Una emocionante segunda oportunidad
Los días fueron pasando y decidí olvidar los horarios marcados de las salidas en barco para dedicarme a bucear en la pendiente de restos de coral situada bajo el embarcadero. Quería fotografiar a un hermoso pez denominado gobio mandarín, así que tome mi cámara y empecé a bajar por la pendiente hasta llegar al «Palacio de los mandarines». Me detuve en un lugar que me pareció estratégico y apoyé la cabeza en un recoveco de la base de un gran coral. Puse todos mis sentidos en mi objetivo y, concentrado, intenté sacar bien de cerca a los gobios mandarines que revoloteaban por encima del fondo. Tras sacar varias fotografías manteniendo al máximo la concentración, detecté un objeto que se deslizaba ondulante en el margen de mi campo de visión, pero continúe centrado en los gobios para no distraerme. Aquel revoloteo volvió a aparecer en un extremo de mi mascara y, aunque intenté no fijarme en él, empezó a desplazarse hacia abajo, molestándome cada vez más, así que me giré para apartarlo. Para mi sorpresa, comprobé que se trataba de un diminuto pulpo que lucía unos anillos azules luminosos y palpitantes. Casi me desmayo de la emoción. Dirigí la cámara hacia el pulpo y, con las manos casi temblando, ajusté las luces estroboscópicas mientras seguía el movimiento del animal con el rabillo del ojo. Me coloqué frente al visor, enfoqué y desplacé la cabeza hacia atrás para observar, atónito, la imagen que encuadraba la cámara. ¡No había un pulpo de anillos azules, sino dos! Parecían dos enamorados: el macho estaba envolviendo firmemente el manto de la hembra.
 

El corazón se me aceleró. De repente, todos mis conocimientos fotográficos parecieron esfumarse y empecé a dudar: ¿Cuánto rollo me quedaba? ¿Había colocado las luces estroboscópicas en el ángulo correcto? ¿Se habían reciclado del todo? ¿Cuál era la apertura del diafragma de la cámara en ese momento? ¿Había otros animales en el encuadre?

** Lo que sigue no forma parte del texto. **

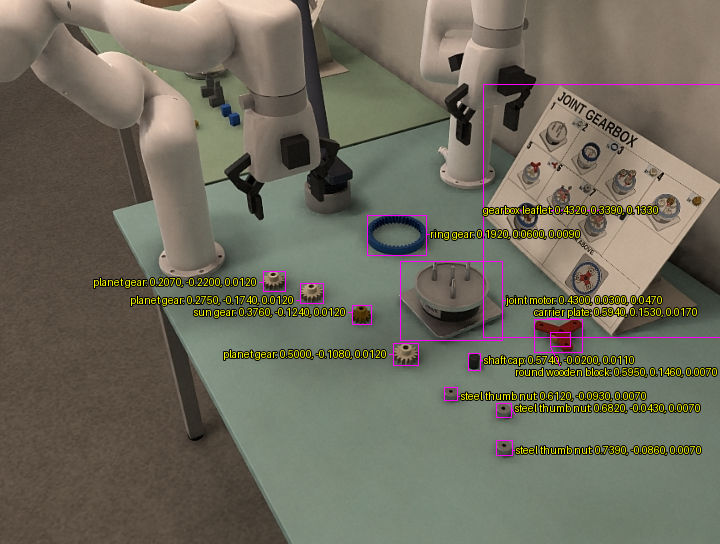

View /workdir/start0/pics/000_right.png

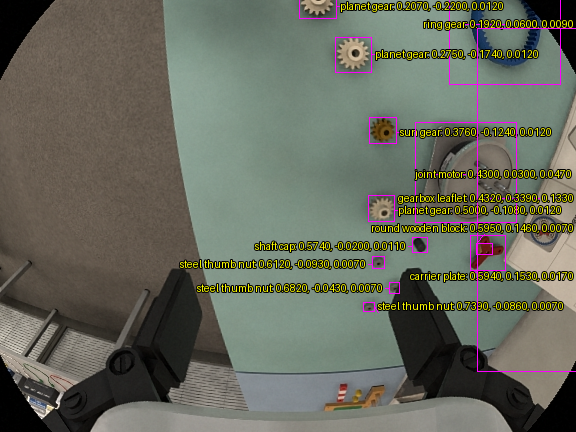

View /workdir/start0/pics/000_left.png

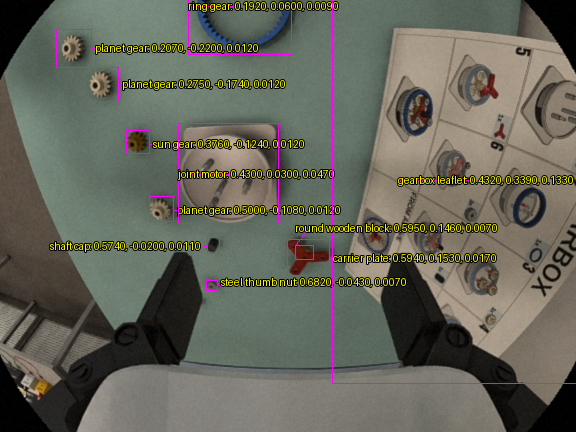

En un gesto casi reflejo, saqué una primera fotografía y esperé con impaciencia a que se reciclaran las luces estroboscópicas. Fueron los segundos más largos de mi vida. Saqué dos fotografías más y comprobé que mis amigos seguían allí. «¡Sólo una más, por favor!», rogué. «¡Salid de detrás de la roca!» No podía hablarles pero deseaba con todas mis fuerzas que se movieran para tenerlos de nuevo al alcance de mi objetivo. Increíblemente, se deslizaron en mi dirección y, a continuación, se desplazaron cautelosamente hacia un lado. Sólo puede hacer una última fotografía antes de que se colaran en el interior de una pequeña gruta custodiada por una cortina de gobios mandarines. Con la certidumbre y la satisfacción de saber que al menos había sacado una fotografía buena, respiré profundamente y deshice mi camino aleteando y alejándome del fondo cubierto por fragmentos de coral.
 

Cuando llegué a la superficie, estaba impaciente por explicar mi aventura a mi compañero, que también acababa de salir. Pero ni él ni el ayudante de instructor me dejaron relatar los pormenores de mi encuentro: lo único que les interesaba era saber dónde estaban los pulpos, y se zambulleron de inmediato en el agua prácticamente sin tiempo de colocar en su lugar la carcasa protectora de sus cámaras. A pesar de intentarlo, no consiguieron encontrar a la pareja de pulpos enamorados ni a ningún otro pulpo de anillos azules durante el resto de nuestra estancia. Varios meses después, mientras reflexionaba sobre mi visita a Kapalai, me di cuenta de que no podía recordar con detalle las 38 inmersiones con las que tanto había disfrutado. Aunque tampoco me acordaba bien del momento en que contemplé el cortejo de la pareja de pulpos de anillos azules, nunca olvidaré la emoción que sentí en aquellos instantes. ¿Se trataba de una invención fruto de mi imaginación, excitada por la magia de Kapalai? Para deshacer mis dudas, volví a contemplar mis fotografías.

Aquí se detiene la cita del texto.